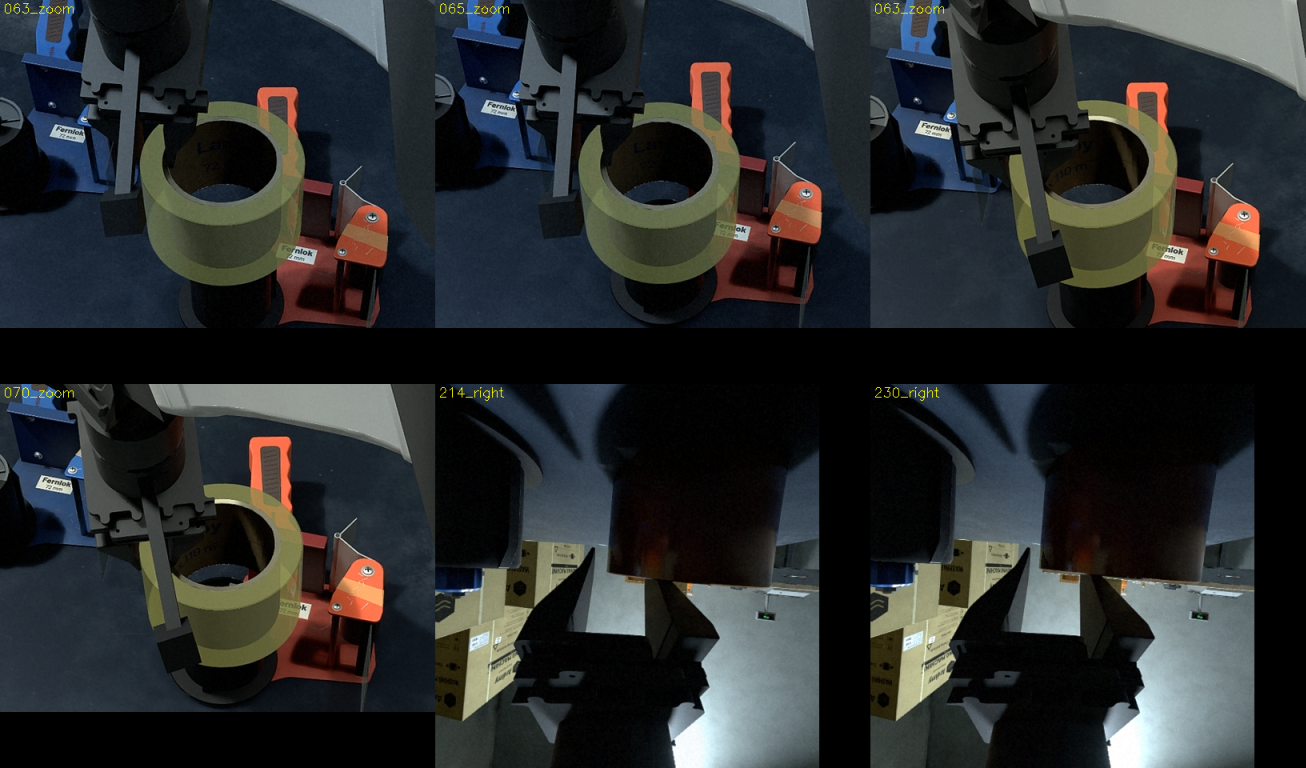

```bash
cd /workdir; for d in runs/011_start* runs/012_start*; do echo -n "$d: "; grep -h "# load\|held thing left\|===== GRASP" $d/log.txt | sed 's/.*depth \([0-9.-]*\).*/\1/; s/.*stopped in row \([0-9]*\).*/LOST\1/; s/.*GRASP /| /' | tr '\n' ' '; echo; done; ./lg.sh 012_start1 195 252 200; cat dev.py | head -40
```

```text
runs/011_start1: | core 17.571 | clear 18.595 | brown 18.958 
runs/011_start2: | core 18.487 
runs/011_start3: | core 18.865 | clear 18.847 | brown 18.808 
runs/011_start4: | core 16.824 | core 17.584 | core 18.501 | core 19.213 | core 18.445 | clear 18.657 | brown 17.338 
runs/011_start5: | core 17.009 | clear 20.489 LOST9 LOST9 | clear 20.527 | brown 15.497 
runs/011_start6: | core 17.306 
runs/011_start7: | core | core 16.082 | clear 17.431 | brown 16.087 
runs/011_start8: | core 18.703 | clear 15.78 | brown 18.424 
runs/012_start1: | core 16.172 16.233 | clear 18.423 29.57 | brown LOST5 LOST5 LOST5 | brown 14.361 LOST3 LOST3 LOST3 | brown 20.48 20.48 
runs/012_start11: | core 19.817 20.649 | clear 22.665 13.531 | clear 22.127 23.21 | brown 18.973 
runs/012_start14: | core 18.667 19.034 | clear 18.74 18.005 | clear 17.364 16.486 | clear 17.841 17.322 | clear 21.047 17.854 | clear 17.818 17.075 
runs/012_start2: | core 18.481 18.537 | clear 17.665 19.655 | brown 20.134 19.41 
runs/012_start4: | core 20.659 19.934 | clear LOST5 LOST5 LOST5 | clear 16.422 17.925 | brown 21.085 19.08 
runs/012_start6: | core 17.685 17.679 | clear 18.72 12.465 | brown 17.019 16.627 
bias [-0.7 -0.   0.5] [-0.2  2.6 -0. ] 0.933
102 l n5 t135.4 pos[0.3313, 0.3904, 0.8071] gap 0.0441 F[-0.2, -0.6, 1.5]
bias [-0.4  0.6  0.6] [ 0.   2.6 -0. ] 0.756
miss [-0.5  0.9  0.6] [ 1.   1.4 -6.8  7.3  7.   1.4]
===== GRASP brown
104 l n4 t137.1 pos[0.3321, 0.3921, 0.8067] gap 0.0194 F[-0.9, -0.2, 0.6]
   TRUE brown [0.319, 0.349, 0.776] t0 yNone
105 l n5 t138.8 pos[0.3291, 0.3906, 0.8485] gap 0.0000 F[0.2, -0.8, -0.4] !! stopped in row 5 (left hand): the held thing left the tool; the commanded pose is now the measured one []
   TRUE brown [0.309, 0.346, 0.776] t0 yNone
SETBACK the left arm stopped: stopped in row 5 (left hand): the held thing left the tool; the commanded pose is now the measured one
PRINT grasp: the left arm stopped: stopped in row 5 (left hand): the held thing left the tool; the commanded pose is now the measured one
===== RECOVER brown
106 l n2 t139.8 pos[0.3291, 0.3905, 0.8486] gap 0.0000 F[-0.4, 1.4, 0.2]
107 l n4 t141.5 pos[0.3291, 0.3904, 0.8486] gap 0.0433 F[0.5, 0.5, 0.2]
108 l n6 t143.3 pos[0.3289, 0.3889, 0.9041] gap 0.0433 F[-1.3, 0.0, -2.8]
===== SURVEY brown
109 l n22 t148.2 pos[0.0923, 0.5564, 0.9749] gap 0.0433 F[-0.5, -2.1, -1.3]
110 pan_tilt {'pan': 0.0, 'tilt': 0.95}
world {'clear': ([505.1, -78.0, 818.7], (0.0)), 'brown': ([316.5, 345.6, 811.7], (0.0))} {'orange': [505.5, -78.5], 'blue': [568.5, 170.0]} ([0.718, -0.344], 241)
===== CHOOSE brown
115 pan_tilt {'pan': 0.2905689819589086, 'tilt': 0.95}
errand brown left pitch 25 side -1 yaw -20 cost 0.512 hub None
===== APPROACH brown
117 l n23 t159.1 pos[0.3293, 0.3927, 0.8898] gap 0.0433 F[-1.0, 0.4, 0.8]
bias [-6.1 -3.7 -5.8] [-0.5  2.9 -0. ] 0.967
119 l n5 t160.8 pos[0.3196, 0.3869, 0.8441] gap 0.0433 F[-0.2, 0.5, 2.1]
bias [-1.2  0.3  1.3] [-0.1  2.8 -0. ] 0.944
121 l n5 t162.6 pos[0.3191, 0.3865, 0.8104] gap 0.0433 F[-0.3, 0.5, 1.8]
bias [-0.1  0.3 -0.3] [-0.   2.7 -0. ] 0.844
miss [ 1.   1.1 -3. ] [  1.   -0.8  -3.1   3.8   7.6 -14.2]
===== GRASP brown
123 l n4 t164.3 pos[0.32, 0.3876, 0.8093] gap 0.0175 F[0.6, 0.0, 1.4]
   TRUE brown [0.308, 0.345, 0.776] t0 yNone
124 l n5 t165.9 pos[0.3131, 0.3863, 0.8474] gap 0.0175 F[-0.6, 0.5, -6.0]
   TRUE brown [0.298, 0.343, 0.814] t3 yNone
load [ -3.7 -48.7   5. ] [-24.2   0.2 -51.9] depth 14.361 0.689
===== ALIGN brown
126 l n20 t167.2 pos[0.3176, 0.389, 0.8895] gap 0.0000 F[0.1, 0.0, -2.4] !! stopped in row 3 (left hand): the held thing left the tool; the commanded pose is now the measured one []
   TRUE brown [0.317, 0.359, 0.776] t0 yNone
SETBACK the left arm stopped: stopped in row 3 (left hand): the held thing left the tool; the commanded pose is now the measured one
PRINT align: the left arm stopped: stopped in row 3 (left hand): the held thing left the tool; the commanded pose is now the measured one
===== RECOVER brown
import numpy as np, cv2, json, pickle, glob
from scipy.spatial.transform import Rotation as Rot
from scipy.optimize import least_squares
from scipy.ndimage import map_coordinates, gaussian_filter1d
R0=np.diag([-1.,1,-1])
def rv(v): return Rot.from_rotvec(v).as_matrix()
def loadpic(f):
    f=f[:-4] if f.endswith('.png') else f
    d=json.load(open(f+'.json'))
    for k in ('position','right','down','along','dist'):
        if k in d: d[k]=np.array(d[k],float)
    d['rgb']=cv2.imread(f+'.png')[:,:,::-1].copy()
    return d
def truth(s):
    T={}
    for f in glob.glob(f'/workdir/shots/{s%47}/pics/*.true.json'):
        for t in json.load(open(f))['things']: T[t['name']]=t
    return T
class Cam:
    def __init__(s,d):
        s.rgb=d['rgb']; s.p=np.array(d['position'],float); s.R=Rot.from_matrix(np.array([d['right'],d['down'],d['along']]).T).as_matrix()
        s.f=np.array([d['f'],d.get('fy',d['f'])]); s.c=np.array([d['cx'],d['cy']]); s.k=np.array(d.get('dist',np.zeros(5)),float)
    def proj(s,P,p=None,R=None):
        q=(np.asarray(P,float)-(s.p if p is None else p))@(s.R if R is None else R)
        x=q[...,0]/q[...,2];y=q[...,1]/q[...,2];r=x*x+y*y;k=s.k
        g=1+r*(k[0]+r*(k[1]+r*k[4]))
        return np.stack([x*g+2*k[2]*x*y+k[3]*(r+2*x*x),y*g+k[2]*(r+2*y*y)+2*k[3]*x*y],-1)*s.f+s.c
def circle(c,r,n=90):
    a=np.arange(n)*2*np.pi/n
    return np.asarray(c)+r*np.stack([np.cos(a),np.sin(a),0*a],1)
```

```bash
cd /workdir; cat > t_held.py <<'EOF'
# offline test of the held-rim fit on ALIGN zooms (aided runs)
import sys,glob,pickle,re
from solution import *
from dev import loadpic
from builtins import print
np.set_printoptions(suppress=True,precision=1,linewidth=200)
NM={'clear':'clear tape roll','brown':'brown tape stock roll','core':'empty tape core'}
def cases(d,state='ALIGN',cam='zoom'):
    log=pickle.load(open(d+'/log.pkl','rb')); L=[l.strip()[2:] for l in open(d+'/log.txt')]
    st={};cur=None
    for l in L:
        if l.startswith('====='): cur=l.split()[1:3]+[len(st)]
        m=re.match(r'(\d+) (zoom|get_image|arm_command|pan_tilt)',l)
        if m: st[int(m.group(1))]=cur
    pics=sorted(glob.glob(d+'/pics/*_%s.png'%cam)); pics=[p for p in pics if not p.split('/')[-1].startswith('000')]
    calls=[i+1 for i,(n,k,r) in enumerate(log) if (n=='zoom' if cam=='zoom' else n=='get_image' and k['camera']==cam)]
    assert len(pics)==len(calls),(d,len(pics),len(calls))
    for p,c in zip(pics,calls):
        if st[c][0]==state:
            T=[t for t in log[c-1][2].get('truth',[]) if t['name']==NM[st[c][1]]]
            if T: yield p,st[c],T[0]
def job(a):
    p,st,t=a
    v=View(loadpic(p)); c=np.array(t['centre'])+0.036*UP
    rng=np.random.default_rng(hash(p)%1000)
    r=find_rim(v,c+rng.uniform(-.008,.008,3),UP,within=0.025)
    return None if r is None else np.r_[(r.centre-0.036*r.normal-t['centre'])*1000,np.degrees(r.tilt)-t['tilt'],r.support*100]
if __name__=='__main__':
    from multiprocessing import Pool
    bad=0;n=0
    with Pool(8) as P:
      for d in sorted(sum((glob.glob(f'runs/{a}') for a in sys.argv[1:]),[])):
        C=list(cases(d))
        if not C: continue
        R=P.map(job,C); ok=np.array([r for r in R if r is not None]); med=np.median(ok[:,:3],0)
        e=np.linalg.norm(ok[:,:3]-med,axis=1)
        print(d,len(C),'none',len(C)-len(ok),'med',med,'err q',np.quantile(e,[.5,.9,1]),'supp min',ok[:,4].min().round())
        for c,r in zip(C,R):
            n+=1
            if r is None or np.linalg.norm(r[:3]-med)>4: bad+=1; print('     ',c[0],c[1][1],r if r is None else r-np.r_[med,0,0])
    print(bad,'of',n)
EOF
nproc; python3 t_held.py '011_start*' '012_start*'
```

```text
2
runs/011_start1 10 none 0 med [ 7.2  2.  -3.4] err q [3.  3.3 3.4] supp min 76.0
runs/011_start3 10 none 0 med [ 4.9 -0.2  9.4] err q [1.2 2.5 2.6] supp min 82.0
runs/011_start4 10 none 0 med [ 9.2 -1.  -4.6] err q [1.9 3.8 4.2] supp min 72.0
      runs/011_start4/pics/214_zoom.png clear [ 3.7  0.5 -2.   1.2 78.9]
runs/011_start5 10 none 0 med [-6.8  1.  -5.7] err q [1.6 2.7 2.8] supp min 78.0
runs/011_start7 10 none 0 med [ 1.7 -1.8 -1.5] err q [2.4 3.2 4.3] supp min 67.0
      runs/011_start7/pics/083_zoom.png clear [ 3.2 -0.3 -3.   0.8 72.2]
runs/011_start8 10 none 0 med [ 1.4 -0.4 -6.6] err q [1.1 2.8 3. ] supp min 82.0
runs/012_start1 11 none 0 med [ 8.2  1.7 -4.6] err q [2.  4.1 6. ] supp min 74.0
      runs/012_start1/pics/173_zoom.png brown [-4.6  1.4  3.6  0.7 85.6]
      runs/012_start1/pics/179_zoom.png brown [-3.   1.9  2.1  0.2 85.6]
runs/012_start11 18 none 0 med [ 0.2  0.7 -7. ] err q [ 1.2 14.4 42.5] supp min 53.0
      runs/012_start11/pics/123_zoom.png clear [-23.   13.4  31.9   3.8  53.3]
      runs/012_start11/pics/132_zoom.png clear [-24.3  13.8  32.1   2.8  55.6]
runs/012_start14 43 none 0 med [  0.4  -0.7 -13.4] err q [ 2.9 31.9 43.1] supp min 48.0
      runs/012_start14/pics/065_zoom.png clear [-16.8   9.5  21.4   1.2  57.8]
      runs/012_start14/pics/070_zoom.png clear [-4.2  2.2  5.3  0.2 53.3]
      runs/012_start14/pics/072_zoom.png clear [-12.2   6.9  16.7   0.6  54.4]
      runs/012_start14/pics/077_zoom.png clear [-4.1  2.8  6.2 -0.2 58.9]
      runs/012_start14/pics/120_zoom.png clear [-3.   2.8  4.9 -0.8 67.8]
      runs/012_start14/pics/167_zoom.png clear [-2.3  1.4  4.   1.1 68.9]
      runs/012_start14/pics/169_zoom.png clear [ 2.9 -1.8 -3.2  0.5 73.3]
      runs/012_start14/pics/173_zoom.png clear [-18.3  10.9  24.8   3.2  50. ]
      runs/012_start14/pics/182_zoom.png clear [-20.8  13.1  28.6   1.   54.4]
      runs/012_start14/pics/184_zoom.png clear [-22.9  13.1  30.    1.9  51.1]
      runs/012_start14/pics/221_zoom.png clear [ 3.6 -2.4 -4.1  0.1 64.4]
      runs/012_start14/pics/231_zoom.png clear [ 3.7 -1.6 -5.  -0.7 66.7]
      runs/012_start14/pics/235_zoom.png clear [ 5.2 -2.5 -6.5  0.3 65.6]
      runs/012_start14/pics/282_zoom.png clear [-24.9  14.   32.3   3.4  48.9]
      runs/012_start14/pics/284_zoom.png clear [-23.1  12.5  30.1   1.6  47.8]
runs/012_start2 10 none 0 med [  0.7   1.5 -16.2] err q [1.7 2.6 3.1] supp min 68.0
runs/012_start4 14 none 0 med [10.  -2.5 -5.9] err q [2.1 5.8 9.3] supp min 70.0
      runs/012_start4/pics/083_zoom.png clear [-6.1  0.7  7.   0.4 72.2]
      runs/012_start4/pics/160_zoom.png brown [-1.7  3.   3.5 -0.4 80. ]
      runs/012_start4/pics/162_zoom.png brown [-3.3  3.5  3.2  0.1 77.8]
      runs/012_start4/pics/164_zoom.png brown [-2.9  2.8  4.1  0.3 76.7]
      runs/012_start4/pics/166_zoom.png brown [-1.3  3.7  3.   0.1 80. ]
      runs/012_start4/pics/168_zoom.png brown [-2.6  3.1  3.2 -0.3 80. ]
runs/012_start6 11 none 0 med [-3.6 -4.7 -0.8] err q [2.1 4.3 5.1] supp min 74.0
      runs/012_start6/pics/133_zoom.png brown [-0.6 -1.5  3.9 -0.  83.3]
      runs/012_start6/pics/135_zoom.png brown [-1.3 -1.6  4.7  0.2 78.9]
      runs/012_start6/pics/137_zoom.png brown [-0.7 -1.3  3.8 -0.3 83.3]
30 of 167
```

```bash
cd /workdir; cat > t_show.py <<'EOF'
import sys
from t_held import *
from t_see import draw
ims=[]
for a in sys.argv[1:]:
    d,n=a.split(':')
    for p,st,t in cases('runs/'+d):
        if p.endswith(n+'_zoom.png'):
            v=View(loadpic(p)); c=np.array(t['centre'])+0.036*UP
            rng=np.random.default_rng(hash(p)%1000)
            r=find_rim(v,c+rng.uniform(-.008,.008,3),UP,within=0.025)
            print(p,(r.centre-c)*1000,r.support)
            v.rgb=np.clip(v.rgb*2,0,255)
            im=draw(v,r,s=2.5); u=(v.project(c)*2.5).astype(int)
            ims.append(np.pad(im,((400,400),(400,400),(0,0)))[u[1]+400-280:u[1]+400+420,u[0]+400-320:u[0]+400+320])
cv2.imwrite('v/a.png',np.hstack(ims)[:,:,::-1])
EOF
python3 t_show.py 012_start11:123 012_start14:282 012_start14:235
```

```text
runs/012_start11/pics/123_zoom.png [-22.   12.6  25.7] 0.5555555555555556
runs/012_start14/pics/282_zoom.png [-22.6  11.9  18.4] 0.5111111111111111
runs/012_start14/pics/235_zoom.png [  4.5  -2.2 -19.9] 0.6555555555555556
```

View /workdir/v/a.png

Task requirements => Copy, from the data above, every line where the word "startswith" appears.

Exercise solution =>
        if l.startswith('====='): cur=l.split()[1:3]+[len(st)]
    pics=sorted(glob.glob(d+'/pics/*_%s.png'%cam)); pics=[p for p in pics if not p.split('/')[-1].startswith('000')]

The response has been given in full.